OCTA has the ability to visualize
and reliably quantify the optic nerve head (ONH) vasculature. A 25% decrease in
the flow index of ONH has been reported in glaucomatous eyes. This was found to
have a strong correlation with the pattern standard deviation in visual fields.
Patients with lamina cribrosa defects were also found to have lower vessel
density in the peripapillary region. Patients with uncontrolled IOP also have
significant reduction in ONH and peripapillary VD. Studies have also reported a
decrease in vessel density to be strongly associated with severity of VF
damage. The VD reduction in the optic disc was also found to be closely related
to ganglion cell complex thickness.
Artifacts with OCTA
1. Weak OCT signal= OCT signals
can be reduced globally due to media opacities, pupil vignetting and defocusing
of the light beam. OCT signal can also be lost below large caliber vessels or
hyper-reflective retinal lesions.
2. Motion artifacts= Bulk tissue
and saccadic eye movements can produce noise and motion artifacts. In order to overcome
these artifacts motion-correction-technology and eye-tracking have been used to
overcome motion artifacts. However, OCT-A can still show residual defects such
as motion lines, vessel duplication or vessel discontinuity. More advanced
processing algorithms are required to eliminate these artifacts from OCT-A.

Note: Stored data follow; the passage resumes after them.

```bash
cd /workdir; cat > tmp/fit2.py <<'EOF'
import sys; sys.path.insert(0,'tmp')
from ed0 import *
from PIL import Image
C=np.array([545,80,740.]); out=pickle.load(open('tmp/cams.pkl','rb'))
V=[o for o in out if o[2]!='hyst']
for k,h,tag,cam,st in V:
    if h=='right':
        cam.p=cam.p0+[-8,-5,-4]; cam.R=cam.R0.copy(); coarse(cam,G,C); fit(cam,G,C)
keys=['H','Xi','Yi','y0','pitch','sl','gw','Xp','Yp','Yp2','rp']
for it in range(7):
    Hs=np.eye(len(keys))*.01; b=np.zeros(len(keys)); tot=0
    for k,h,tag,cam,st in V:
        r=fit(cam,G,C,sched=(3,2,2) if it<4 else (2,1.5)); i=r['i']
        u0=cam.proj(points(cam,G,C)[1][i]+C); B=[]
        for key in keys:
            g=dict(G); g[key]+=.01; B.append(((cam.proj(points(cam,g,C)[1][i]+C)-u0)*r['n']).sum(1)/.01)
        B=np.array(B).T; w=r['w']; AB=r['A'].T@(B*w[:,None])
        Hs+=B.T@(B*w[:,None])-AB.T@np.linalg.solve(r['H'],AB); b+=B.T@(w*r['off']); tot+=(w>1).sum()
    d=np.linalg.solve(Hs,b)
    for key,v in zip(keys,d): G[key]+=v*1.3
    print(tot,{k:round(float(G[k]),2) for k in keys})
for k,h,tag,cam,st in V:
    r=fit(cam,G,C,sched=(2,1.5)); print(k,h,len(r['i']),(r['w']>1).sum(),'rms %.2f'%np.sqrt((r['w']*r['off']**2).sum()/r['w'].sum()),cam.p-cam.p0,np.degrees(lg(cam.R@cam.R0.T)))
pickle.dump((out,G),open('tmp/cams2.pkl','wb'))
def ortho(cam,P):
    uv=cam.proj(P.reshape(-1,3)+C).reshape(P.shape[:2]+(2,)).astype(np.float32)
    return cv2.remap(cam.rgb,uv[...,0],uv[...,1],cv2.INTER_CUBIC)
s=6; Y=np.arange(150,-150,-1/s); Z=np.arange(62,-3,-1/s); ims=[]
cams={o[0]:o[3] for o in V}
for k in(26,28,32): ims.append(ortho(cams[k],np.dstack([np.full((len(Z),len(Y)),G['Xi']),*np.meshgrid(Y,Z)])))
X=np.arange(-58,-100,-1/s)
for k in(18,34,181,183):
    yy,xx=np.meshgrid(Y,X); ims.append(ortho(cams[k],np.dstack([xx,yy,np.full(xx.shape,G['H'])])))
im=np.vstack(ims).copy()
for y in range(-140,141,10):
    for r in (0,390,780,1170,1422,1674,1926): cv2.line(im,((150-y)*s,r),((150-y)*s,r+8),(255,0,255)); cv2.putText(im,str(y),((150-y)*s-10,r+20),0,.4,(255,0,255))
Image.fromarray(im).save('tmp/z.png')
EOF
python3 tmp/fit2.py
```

3. Projection artifacts= When RBCs
flow in superficial vessels they cast time-varying shadows on the deeper
retinal layers. These flow projection artifacts lead to duplication of the
superficial vascular pattern on deeper microcirculation, as well as the
normally avascular outer retinal slab. OCT-A projection artifacts can lead to
inaccurate measurement of flow index and vessel density of deeper retinal
vasculature.
In order to overcome these
artifacts the superficial flow signal can be subtracted from the deeper en face angiograms, known as
“slab-subtraction” method. However, this process can disrupt the continuity of
vessels in the deeper vascular plexuses and potentially underestimate their
vessel density.
The newer “projection-resolved”
OCT-A suppresses the projected flow signal while preserving the natural
continuity of ocular microvasculature, allowing improved visualization and
quantification of different retinal vascular layers in normal and diseased
eyes.
Advantage of OCT-A
An advantage of OCT-A is that both
perfusion and corresponding structural information (en face OCT) of the different retinal layers are imaged and
measured respectively, on the same image. Thus, the combined analysis of the
images and measurements is useful in finding conformity between a structural
abnormality and its perfusion. The diagnostic accuracy of peripapillary and
whole-image angio-flow density for separation of glaucoma eyes from normal eyes
is similar to that of the RNFLT. The perfusion and peripapillary OCT-A sectors
show strong relationship with the sensitivity and defect values of the
spatially corresponding VF areas. Patients with uncontrolled IOP were found to
have significant reduction in ONH and peripapillary VD. Hollo has reported that
IOP reduction to atleast 50% of the pre-treatment value and below 18 mmHg
causes a significant increase in the peripapillary angioflow density.
Disadvantage of OCT-A
A disadvantage of OCT-A is the
small field of view, which restricts its image acquisition to the posterior
pole. It needs to be highlighted that lack of perfusion on OCTA does not
necessarily mean missing or obstructed vessels or lack of capillary perfusion;
in contrast, it simply means that at the time of image acquisition, no moving
RBCs were present in the location of the low perfusion or non-perfusion OCT-A
areas. OCT-A of the ONH is available with most machines; however, the presence
of large vessels and the variability and complexity of the 3D structure of the
disc makes it difficult to interpret the measurement results.